Leadership,  Living as a Leader

Play and Lead as if You’re Behind

Brady Hoke

Winning and being on top is a great place to be personally and organizationally. There’s nothing like setting challenging goals, working hard to achieve them and then enjoying the sense of satisfaction that comes with knowing you and your team have won.

Yet this place is one of the most dangerous places to be. We’re at our most vulnerable because winning and being on top is a very slippery and deceptive place.

It’s slippery because no organization, team, or person wins all the time, nor sit on top forever (trust me I know this because I’m a Michigan football fan). This means we can never plan on or expect our lofty perch to last forever. There’s always a fall, a stumble or loss along the way.

And this is exactly why being on top is so deceptive. The longer we’re on top the more it feels like it will last forever, that our organization is somehow immune to whatever causes others to lose or fail. We even begin to feel that we’ve earned the right to be in this place regardless of what we do going forward. We may even admit intellectually that this can’t last forever. Yet too often we never allow this intellectual ascent to descend into our heart and our emotional being. The result is we never truly change our behavior or our direction until we find ourselves no longer on top.

So what can we do to protect ourselves and our organizations when we’re winning or sitting on top?
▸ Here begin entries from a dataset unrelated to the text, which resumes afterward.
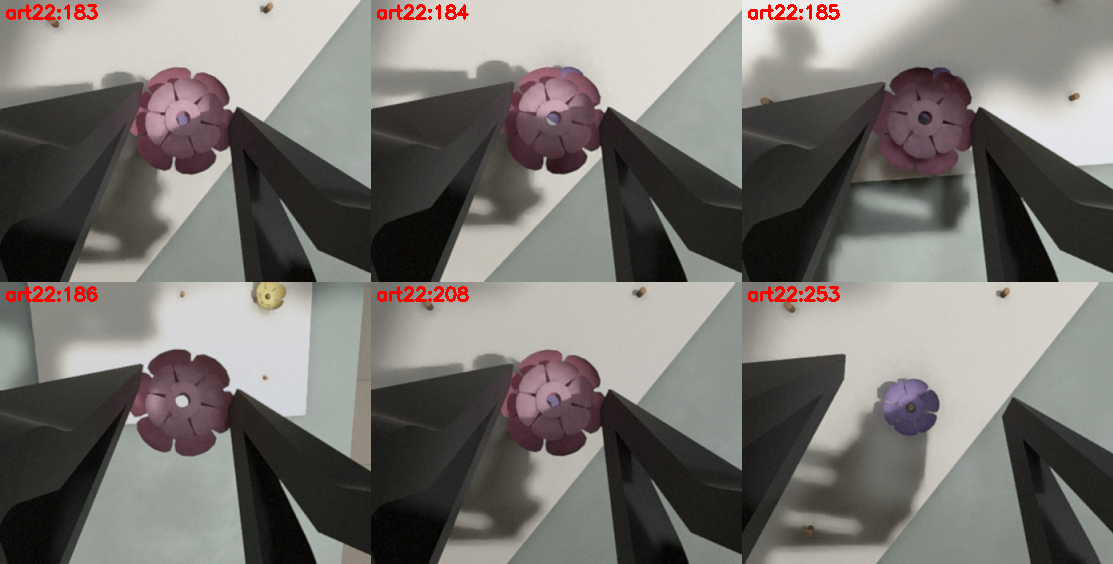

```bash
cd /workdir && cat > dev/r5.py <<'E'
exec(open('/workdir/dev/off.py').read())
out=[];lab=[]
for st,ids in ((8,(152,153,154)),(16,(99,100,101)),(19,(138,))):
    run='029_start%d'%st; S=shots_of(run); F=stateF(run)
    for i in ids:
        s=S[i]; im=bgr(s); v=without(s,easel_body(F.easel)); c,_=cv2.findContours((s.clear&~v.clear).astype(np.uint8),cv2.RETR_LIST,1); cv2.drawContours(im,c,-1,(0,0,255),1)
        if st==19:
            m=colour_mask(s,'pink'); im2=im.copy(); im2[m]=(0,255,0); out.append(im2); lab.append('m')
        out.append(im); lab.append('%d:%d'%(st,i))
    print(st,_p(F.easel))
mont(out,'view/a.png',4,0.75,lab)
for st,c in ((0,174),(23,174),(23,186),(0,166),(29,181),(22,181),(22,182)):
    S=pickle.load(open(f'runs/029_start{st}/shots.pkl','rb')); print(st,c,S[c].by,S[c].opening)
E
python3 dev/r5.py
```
Play and Lead as if we’re behind.

We need to work as if the wolves are nipping at our heals, the barbarians are at the gate, that impending doom is sitting at our door. We can do this by always setting new goals, tougher standards, and expecting more from ourselves and our teams. If necessary, as leaders, we may need to find or create a crisis that reminds everyone that we’re much more vulnerable than we feel.

Or sometimes it’s as simple as giving all the naturally pessimistic people on our team a voice and really listening to that voice. When we’re on top we lose our sense of urgency about change. Our job as leaders is to create that urgency again, in ourselves and in others. And finally we can never allow ourselves and our teams to make decisions from the perspective of being at the top. The only perspective in which we should make decisions is in the light of being behind.

Finally, whatever we do, we cannot allow ourselves and our team to trust that feeling we have when we’re on top. Instead always, always we need to feel, play and lead as if we’re behind.